North and south, there are different agendas for legitimising the current impasse (and one should not underestimate the impact of the Anglo-Irish accord here). Both need to accept partition as 'just', but both need to formulate some coherent and positive History (with a capital H!) for their 'state'. Squaring that circle requires a vivid imagination.

SB Belfast
Flavor Flav for president?

Emmanuel Oliver correctly points out that many young Americans express their alienation from the traditional values of American society through rap music ('Rap against the American Dream', January). But the ironic point is that rap music itself celebrates a particular version of America.

Black music was promoted as part of American culture to recapture disaffected urban populations. Today, rap doesn't reject Americanness-rappers from different minorities claim they are every bit as American and a lot more relevant than George Washington. The status quo has no more ability to inspire young Americans. Even the banal utterances of Flavor Flav look momentous compared to George Bush's speeches.

Kevin Young London
Bernard Manning and Benny Hill

I agree pretty much with Frank Cottrell-Boyce (February) on the question of comic revisionism. The old mainstream comedy did decline because it was awful, not because of the equally awful Ben Elton. Frank Cottrell-Boyce is also obviously right to ridicule the idea that a TV corporation like Thames would have dropped Benny Hill for so- called Politically Correct reasons (although I think he will find that Beadle's About is actually perpetrated by London Weekend Television, not Thames).

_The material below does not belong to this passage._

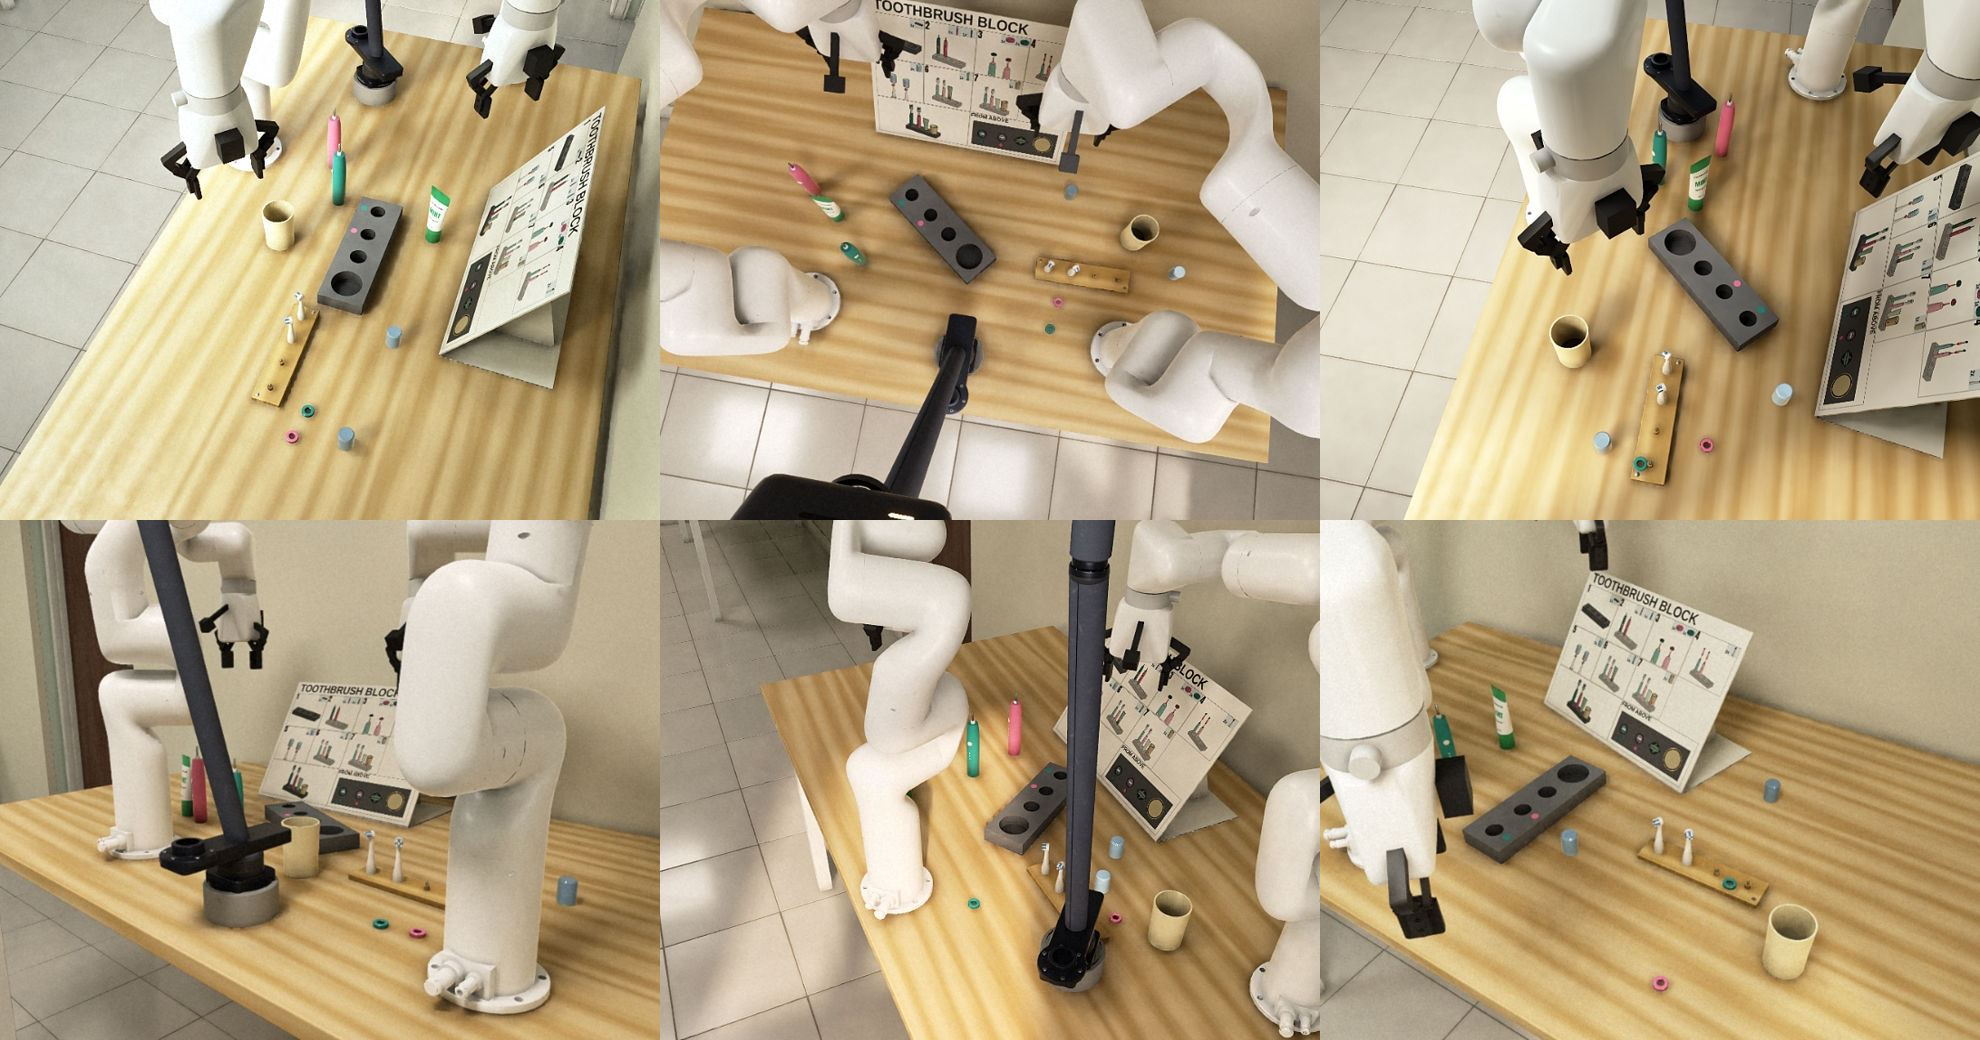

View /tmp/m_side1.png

That said, however, I feel Frank Cottrell-Boyce goes too far by including among his targets Toby Banks' 'paean' to Bernard Manning in Living Marxism (December 1991). Unlike Benny Hill, Tarby and the rest of the true blue Brits, Manning is funny. Which is why his career didn't need to be artificially 'revived' by the revisionists; he has been doing very nicely all along.

Manning is also, of course, an obnoxious bastard and an utter racist. But surely that was the point of Toby Banks' (admittedly over-indulgent) article; not to celebrate Manning as a grand old British trouper, but to point out that, while Manning may make you want to throw up, he can also make you crease up at the same time. The remarkable thing is not that Living Marxism should publish such an opinion, but that it should cause such controversy.

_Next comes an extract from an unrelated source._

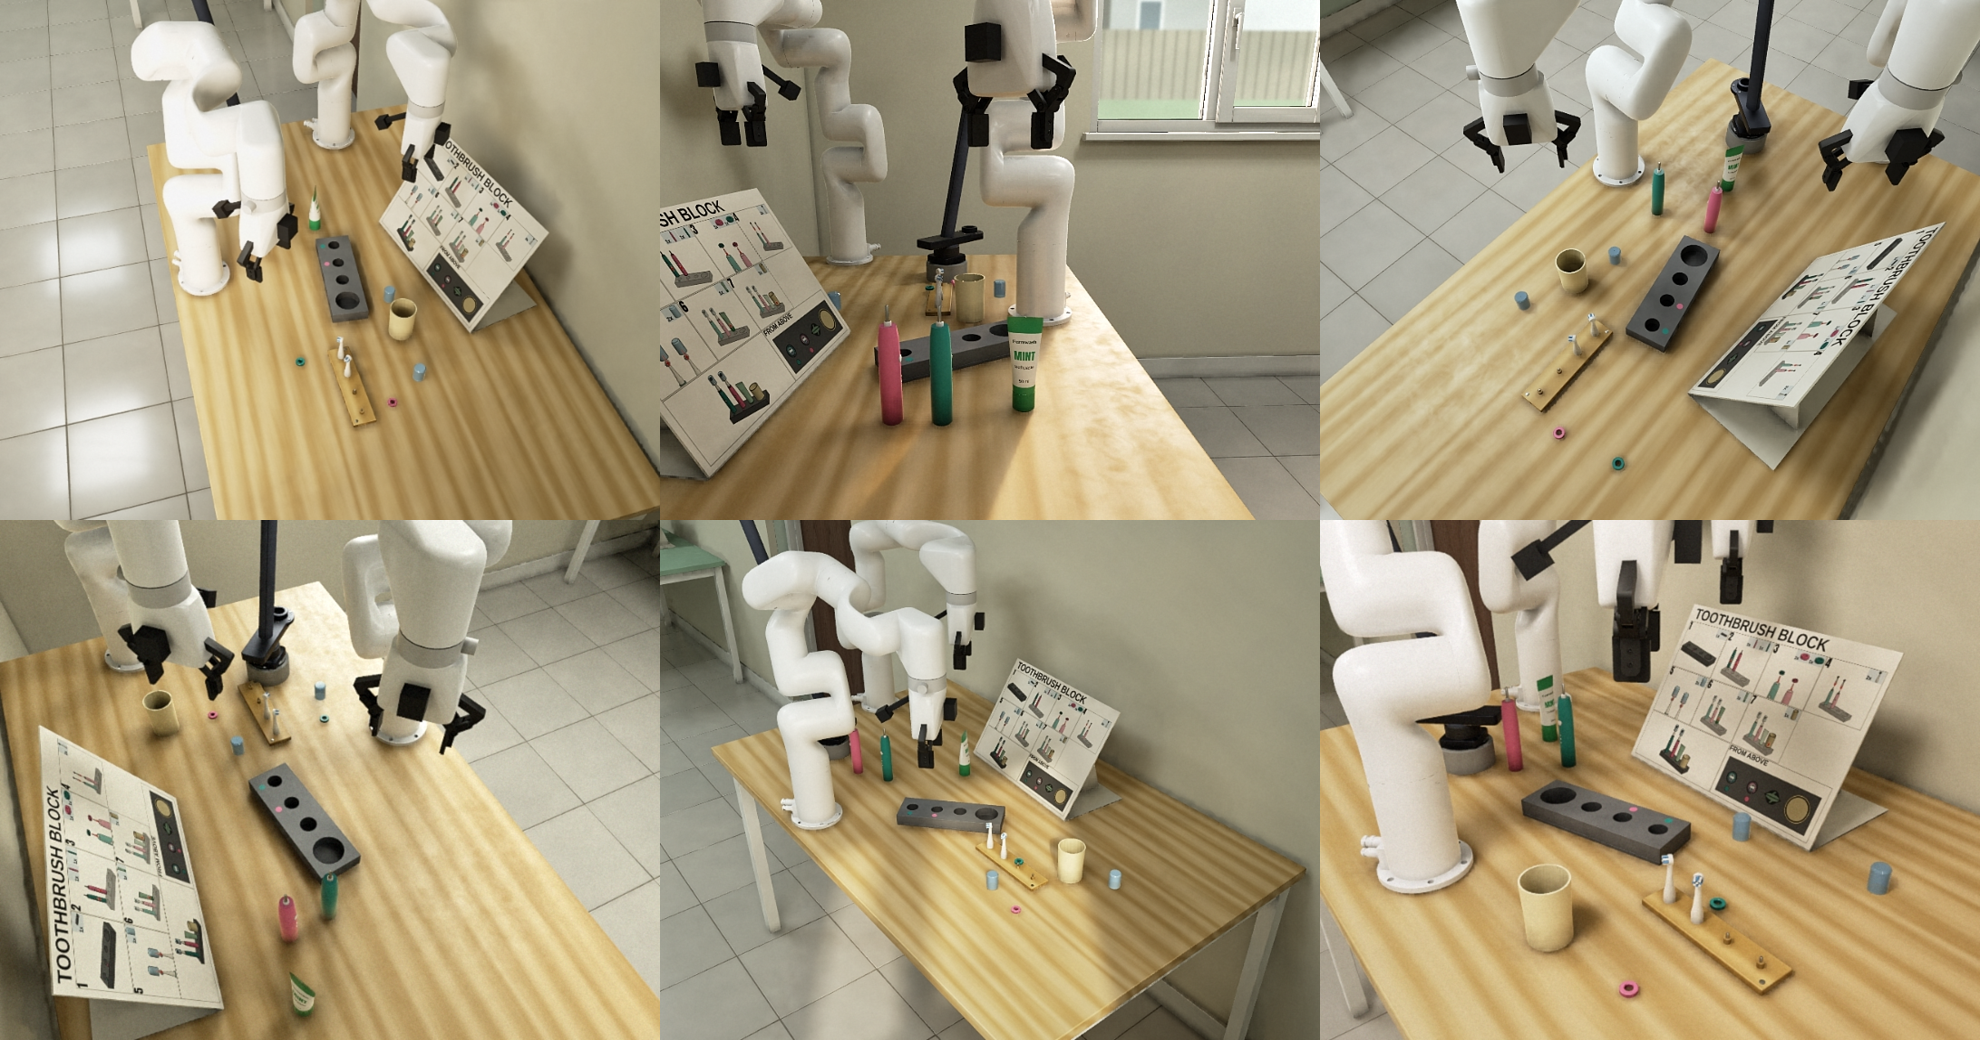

As for the complaints about the Manning piece from Messrs Leslie and Boyton (letters, January), it must be wonderful to be able to stop yourself laughing at non-Marxist material.

C Baker London
Oxygen of publicity

Michael Jackson does not buy oxygen tents. (Frank Cottrell-Boyce, January). All the gossip about him sleeping in oxygen chambers was actually started by him as a publicity stunt (see JR Taraborrelli, The Magic and The Madness, p432). I also noticed Macaulay Culkin's name is spelled wrongly as McCauley.